Anti-inflammatory properties of ASA, NO-ASA, and NONO-ASA. Rat paw edema was induced by carrageenan injection, as described under Materials and Methods. A, all three drugs caused a significant reduction in paw volume at all time points. Results are mean ± S.E.M. of five rats in each group, ∗, P < 0.05 versus vehicle-treated rats at all time points. B, all three drugs also caused a significant reduction in PGE₂ levels in the paw exudate. Results are mean ± S.E.M. for five rats in each group, †, P < 0.01 versus vehicle; ∗, P < 0.05 versus NO-ASA and NONO-ASA.

Fig. 5.

Effect of ASA and its NO-releasing prodrugs on plasma TNF-α. Rats were treated with equimolar amounts (1 mmol/kg) of each drug, and plasma TNF-α was measured as described under Materials and Methods. ASA caused a significant rise in plasma TNF-α; however, this rise was significantly lower in the NO-ASA- and NONO-ASA-treated rats. Results are mean ± S.E.M. for three rats in each group: ∗, P < 0.01 versus vehicle; †, P < 0.01 versus ASA; §, P < 0.05 versus NO-ASA.

Fig. 6.

ASA, NO-ASA, and NONO-ASA reduce LPS-induced fever and raise the threshold for hyperalgesia. A, LPS (50 μg/kg i.p.) was administered to the animals 1 h before administration of the test drugs. Core body temperature was recorded at 30 min and hourly thereafter for 5 h. Results are mean ± S.E.M. for five rats in each group. ∗, P < 0.05 versus vehicle for all three drugs from 1 to 5 h. B, mechanical pain threshold was increased in a time-dependent manner by all three drugs; however, both NO-ASA and NONO-ASA were better than ASA, especially during the last 2 h of the experiment.
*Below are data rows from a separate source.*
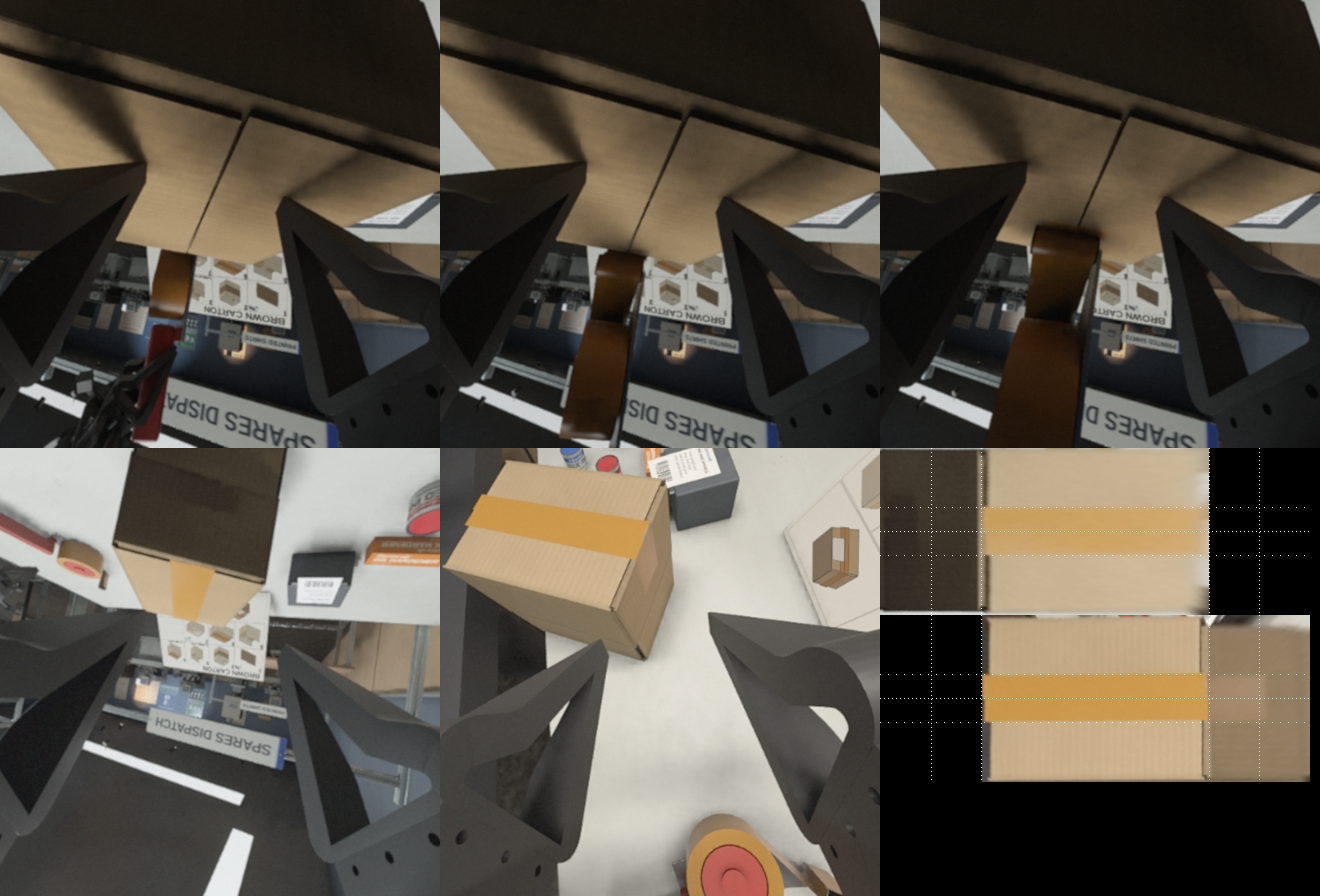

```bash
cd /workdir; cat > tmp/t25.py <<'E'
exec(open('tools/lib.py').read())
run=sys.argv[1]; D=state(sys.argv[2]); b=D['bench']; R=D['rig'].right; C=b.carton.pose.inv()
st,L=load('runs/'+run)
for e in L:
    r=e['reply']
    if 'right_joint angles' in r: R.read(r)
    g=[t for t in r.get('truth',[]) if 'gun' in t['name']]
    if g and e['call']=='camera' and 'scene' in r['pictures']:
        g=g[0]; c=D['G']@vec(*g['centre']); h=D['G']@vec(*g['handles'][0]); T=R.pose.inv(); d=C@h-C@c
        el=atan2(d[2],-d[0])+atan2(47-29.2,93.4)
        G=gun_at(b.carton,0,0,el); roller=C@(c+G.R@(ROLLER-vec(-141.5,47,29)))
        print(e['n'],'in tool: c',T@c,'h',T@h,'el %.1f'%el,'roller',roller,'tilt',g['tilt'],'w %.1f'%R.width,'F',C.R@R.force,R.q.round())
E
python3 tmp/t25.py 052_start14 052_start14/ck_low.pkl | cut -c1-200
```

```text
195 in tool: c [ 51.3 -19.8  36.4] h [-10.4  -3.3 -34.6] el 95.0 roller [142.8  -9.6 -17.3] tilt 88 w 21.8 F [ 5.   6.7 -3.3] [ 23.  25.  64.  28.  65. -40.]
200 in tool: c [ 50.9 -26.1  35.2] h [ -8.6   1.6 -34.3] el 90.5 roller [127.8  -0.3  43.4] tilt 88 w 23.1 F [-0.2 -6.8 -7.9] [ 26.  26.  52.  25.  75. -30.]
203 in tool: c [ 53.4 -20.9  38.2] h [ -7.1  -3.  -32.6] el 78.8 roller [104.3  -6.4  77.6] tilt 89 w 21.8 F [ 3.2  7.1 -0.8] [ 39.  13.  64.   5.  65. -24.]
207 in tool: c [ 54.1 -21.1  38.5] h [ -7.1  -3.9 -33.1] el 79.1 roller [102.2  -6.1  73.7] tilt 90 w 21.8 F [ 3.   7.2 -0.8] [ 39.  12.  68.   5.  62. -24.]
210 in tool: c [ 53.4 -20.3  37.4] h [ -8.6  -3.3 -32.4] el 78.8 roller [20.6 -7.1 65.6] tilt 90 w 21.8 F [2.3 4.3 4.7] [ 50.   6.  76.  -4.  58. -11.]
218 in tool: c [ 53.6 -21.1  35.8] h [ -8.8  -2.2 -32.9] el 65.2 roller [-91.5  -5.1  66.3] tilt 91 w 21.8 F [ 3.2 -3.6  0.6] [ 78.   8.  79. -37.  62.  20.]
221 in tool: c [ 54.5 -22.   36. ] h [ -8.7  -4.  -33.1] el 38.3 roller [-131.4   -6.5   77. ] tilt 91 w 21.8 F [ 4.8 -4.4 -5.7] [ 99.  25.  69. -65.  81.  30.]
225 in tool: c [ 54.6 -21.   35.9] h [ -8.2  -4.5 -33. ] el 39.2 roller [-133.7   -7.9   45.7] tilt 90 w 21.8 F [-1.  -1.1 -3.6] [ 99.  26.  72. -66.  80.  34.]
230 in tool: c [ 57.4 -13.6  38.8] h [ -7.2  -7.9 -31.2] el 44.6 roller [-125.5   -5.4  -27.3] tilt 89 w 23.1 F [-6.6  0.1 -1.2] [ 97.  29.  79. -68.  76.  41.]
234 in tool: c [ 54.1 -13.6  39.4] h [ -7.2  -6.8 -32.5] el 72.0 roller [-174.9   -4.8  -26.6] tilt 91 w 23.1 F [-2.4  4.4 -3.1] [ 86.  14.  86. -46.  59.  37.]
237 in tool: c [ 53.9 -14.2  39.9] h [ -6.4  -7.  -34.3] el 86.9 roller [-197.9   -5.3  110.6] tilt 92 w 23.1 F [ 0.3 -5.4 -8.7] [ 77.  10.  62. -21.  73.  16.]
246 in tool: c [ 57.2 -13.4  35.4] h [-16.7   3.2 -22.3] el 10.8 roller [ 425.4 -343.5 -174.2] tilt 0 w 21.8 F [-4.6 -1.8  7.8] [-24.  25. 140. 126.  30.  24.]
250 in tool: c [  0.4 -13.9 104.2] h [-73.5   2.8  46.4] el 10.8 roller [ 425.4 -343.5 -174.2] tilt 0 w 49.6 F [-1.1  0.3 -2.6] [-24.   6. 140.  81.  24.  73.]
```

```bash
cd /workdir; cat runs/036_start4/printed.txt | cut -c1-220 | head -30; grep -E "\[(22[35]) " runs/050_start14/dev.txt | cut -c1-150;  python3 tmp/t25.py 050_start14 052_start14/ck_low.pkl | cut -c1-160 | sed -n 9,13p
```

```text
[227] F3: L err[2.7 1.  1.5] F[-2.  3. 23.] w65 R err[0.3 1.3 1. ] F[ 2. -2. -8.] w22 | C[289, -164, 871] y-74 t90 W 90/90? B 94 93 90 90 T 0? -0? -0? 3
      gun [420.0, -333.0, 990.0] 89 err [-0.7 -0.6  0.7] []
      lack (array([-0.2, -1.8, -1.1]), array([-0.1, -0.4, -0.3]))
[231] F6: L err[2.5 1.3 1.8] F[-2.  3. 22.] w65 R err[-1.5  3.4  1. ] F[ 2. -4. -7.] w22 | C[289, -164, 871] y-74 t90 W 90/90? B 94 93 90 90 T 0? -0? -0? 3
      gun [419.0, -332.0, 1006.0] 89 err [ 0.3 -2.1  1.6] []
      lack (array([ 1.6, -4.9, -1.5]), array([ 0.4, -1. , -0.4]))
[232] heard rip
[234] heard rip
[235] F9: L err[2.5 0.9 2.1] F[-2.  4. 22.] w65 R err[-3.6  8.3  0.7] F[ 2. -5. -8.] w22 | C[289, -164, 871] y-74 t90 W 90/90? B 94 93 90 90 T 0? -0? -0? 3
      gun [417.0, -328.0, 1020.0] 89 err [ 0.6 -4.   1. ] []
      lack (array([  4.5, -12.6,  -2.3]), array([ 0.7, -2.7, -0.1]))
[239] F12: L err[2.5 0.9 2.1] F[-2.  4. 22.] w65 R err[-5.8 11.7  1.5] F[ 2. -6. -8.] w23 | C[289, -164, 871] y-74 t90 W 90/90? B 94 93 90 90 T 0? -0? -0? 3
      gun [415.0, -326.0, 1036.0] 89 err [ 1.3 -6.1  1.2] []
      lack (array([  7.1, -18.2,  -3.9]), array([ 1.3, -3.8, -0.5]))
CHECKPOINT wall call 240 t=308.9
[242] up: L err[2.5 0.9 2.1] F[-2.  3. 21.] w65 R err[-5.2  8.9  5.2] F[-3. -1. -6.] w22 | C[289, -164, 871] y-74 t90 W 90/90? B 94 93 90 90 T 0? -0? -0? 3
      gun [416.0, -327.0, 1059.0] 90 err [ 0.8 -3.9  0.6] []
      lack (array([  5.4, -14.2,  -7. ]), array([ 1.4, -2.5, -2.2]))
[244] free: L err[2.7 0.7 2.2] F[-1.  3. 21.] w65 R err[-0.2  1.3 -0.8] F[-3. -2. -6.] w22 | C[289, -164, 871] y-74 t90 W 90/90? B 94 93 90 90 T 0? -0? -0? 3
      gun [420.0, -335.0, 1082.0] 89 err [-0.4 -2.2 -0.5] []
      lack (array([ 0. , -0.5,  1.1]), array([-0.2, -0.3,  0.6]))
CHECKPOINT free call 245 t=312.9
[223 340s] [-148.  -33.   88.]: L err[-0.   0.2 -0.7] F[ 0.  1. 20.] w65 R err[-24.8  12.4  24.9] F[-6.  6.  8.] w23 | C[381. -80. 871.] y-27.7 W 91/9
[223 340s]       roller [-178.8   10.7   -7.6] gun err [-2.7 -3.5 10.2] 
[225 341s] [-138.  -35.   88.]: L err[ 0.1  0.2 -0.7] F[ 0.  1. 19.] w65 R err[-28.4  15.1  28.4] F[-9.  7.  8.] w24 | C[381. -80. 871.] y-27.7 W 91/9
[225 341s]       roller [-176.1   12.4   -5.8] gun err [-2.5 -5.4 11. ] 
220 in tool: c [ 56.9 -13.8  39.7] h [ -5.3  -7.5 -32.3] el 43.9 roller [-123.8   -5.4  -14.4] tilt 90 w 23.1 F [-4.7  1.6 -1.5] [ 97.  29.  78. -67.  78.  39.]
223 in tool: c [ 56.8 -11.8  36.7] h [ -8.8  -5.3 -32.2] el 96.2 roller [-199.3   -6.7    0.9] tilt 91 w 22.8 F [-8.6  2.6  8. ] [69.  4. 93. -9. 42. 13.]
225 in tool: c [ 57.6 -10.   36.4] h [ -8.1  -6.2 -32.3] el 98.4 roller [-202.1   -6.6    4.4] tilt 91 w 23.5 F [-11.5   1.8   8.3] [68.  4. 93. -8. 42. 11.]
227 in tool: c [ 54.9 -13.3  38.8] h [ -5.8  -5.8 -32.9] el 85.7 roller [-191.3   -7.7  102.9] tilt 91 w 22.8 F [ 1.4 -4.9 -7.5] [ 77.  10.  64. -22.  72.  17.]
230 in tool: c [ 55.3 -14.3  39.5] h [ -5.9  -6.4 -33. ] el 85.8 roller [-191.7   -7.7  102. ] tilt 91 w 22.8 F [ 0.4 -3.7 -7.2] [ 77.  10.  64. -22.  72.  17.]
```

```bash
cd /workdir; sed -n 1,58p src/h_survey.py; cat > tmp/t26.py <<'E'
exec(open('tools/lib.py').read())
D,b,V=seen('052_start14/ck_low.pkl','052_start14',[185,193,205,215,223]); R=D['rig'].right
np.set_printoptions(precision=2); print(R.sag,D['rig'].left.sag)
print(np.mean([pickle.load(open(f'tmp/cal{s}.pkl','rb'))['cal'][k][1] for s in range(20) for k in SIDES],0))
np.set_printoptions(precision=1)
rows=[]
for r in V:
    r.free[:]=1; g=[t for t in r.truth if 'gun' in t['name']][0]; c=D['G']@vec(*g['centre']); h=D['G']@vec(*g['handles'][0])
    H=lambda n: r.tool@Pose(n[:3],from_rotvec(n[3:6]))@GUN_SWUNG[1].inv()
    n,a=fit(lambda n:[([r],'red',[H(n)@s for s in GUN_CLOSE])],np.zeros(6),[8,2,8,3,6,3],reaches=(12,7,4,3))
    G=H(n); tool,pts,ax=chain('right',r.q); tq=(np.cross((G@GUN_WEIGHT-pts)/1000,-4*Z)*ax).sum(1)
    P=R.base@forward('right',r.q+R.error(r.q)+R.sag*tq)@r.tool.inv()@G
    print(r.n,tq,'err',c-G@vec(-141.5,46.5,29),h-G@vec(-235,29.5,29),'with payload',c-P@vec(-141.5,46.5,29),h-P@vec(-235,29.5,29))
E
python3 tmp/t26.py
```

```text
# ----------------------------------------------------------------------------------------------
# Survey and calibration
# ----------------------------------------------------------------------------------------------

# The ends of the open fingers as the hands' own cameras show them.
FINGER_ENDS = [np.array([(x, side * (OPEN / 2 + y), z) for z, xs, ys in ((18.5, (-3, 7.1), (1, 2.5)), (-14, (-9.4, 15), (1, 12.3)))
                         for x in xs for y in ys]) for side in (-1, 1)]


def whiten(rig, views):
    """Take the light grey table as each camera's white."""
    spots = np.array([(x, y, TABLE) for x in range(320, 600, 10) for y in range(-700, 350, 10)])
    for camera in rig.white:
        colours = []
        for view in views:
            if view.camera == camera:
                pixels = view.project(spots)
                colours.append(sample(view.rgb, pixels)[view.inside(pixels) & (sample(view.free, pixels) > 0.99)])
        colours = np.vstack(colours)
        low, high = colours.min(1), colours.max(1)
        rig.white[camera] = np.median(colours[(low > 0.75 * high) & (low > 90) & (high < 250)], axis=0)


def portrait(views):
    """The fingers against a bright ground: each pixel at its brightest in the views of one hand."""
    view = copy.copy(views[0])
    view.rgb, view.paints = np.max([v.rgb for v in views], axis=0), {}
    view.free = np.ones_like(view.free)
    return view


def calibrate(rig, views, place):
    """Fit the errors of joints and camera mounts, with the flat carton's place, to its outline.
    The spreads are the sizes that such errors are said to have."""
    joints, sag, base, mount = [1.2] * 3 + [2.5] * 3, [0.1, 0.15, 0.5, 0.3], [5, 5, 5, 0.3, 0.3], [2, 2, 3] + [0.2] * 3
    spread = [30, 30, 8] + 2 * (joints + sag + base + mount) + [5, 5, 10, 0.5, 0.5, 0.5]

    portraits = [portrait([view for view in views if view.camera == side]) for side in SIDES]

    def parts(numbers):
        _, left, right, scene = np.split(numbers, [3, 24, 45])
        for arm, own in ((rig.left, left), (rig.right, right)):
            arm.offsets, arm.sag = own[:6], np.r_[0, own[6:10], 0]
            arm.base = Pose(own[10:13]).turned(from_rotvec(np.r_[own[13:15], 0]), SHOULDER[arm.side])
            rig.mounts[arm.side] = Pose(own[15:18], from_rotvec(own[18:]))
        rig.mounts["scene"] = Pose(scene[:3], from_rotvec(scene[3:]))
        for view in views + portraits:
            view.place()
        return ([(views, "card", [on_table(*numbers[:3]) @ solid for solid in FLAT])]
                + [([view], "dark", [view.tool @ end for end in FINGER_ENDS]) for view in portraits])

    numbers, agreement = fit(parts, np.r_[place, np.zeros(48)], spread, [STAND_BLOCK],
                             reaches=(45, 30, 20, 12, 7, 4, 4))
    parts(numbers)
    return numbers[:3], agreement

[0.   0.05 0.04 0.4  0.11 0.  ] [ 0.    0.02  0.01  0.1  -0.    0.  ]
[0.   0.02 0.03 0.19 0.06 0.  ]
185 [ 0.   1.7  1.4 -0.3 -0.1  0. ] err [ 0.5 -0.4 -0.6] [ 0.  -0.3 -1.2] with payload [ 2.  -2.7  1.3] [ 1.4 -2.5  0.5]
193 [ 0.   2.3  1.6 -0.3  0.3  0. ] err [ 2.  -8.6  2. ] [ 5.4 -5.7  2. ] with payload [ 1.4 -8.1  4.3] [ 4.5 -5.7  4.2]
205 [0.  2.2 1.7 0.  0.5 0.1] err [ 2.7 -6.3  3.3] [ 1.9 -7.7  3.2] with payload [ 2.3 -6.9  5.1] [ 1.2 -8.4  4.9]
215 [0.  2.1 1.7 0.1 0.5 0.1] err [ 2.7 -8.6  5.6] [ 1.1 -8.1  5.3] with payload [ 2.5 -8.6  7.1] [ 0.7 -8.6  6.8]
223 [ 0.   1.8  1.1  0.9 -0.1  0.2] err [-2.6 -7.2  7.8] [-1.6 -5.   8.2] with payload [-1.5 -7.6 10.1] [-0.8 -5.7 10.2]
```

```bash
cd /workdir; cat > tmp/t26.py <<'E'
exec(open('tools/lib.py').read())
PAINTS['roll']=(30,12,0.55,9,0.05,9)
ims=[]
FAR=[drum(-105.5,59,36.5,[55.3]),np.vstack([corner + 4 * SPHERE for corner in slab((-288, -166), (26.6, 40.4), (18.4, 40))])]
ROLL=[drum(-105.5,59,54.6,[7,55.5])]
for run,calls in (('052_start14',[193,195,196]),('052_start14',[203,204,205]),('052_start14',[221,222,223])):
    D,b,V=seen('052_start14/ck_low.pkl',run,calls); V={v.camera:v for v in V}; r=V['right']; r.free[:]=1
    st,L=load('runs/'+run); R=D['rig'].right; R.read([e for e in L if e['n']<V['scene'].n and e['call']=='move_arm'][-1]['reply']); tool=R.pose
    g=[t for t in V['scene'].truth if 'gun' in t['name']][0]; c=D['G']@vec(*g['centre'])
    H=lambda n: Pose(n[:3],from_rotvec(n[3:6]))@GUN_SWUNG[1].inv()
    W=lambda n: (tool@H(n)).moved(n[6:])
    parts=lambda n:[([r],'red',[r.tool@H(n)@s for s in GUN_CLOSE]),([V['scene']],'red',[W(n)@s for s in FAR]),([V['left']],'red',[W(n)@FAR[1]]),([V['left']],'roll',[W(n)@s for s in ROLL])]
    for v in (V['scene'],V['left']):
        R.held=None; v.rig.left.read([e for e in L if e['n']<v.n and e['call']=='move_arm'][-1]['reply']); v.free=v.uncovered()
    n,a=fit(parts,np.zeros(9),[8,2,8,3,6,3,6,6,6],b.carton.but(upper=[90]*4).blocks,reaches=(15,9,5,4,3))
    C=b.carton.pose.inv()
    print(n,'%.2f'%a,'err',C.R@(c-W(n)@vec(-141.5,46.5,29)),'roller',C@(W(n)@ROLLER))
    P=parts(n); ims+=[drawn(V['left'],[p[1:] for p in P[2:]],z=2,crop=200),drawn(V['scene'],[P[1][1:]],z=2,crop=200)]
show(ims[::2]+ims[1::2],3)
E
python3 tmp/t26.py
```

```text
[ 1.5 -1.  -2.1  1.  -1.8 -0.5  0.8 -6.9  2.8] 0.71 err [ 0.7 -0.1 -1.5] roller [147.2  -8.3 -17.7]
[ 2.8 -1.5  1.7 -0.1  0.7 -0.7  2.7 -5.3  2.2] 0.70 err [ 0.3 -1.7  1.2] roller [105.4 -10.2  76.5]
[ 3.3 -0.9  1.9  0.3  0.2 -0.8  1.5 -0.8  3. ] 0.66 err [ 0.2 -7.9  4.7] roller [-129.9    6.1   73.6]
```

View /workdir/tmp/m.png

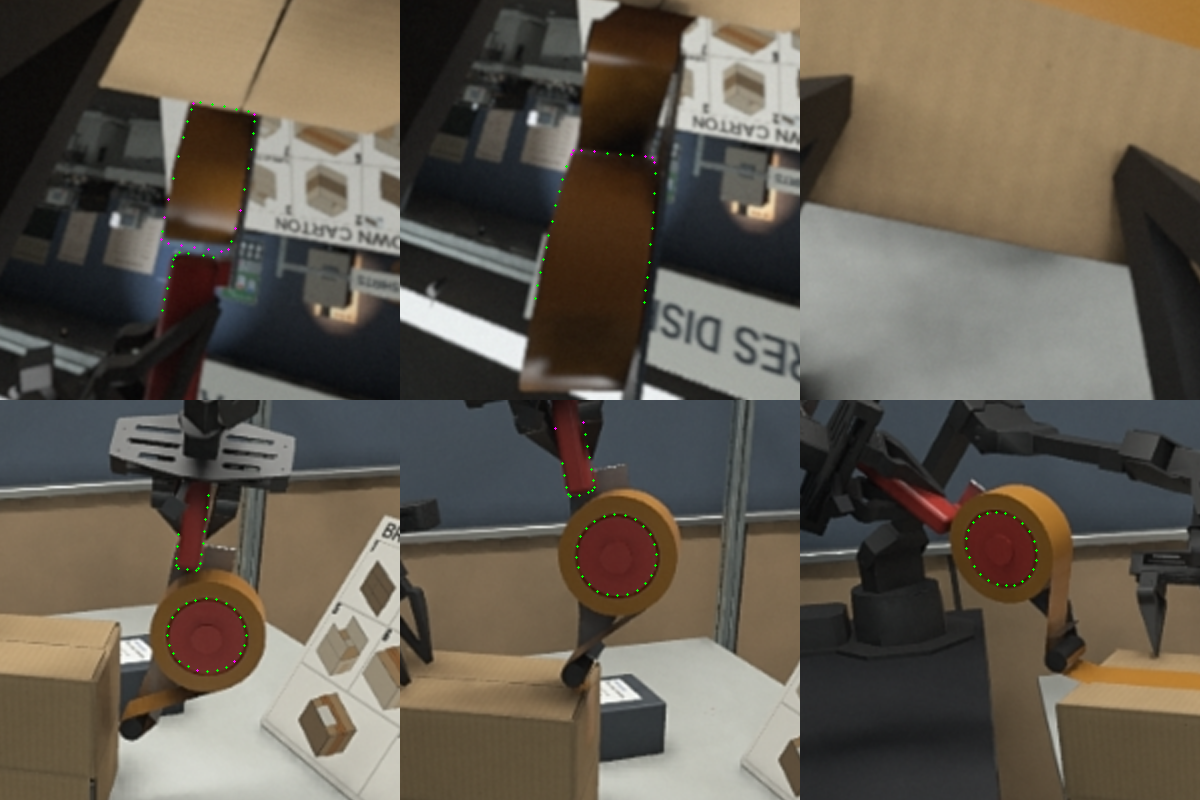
Results are mean ± S.E.M. for five rats in each group. §, P < 0.05 versus vehicle for all three drugs from 1 to 5 h; †, P < 0.05 for NO-ASA versus ASA and NONO-ASA from 2 to 5 h; ∗, P < 0.05 for NONO-ASA versus ASA from 4 to 5 h.

Fig. 7.

Time course of NO_x levels in plasma after NO-ASA and NONO-ASA administration. Plasma concentration of NO was quantified indirectly as the concentration of NO₃⁻/NO₂⁻ using the Griess method. Results are mean ± S.E.M. of three rats at each time point, P < 0.01 versus zero time at all time points.